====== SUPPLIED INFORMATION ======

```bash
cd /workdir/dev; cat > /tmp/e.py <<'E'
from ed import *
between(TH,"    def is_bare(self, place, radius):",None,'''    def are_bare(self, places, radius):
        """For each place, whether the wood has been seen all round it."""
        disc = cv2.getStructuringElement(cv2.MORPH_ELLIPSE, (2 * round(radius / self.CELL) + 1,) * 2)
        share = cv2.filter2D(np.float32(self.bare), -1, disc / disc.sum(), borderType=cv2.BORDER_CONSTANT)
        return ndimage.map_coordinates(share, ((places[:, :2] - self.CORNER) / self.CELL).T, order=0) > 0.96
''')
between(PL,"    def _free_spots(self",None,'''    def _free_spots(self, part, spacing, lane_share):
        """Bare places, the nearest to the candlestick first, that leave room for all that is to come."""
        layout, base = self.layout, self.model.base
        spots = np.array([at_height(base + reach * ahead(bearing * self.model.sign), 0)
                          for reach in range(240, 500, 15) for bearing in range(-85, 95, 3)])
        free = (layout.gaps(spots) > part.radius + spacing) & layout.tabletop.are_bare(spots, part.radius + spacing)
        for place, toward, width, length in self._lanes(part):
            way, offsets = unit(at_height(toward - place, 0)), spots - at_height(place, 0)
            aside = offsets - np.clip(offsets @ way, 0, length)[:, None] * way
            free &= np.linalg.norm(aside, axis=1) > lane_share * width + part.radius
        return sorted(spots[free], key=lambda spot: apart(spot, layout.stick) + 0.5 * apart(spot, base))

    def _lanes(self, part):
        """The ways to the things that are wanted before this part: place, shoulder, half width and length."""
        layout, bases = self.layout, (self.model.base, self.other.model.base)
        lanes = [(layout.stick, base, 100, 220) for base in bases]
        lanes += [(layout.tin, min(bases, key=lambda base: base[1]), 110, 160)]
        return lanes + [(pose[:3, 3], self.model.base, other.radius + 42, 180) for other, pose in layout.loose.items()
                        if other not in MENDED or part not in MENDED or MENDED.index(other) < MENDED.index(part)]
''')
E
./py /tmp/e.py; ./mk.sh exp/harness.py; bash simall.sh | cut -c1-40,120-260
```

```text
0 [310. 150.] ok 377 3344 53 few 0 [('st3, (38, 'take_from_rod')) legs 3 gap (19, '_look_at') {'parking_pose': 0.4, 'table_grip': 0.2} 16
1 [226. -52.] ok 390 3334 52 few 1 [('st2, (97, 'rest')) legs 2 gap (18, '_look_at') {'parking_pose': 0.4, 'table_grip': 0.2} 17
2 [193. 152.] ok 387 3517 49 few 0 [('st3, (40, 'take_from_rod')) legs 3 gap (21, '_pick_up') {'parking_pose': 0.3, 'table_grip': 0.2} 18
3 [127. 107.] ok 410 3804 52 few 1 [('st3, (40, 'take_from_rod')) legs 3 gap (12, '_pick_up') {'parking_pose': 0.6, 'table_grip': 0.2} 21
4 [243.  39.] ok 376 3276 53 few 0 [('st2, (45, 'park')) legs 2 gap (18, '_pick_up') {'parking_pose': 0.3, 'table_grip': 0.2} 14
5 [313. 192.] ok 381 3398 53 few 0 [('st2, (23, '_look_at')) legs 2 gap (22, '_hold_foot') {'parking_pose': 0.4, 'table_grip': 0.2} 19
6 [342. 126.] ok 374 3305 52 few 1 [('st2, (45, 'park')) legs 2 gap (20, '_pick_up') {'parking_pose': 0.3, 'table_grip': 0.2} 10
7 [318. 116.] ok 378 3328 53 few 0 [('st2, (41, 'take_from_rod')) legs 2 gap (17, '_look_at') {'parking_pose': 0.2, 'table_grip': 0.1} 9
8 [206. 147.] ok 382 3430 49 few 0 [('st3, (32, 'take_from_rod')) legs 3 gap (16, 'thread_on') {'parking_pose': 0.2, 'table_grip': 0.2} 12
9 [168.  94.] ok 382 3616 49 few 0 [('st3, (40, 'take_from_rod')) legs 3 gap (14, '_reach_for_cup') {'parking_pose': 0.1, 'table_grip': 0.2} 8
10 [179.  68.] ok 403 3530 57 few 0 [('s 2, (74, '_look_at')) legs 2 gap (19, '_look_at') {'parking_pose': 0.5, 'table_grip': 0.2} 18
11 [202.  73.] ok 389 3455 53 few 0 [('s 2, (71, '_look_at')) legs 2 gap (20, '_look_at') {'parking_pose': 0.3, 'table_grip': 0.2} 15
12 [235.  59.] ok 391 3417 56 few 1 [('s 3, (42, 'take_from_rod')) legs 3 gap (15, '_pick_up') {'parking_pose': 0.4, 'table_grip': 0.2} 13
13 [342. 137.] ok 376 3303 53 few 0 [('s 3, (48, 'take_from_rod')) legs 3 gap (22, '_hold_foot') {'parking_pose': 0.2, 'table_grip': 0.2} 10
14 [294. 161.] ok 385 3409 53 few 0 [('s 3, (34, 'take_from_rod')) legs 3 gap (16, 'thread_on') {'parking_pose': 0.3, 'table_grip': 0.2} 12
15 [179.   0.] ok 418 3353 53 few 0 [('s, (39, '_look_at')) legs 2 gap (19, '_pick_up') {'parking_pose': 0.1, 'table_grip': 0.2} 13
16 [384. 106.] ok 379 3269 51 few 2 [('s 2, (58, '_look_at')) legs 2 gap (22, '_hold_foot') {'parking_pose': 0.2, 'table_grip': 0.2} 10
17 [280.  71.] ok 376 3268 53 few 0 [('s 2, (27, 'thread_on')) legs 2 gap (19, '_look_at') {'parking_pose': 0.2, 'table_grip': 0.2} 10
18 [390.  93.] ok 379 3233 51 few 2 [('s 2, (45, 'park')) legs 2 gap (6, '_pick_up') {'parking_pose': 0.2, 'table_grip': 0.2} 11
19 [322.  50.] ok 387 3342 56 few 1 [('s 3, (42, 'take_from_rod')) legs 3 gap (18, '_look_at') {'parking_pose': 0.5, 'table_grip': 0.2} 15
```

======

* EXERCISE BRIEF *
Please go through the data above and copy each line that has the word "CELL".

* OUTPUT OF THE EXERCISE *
        disc = cv2.getStructuringElement(cv2.MORPH_ELLIPSE, (2 * round(radius / self.CELL) + 1,) * 2)
        return ndimage.map_coordinates(share, ((places[:, :2] - self.CORNER) / self.CELL).T, order=0) > 0.96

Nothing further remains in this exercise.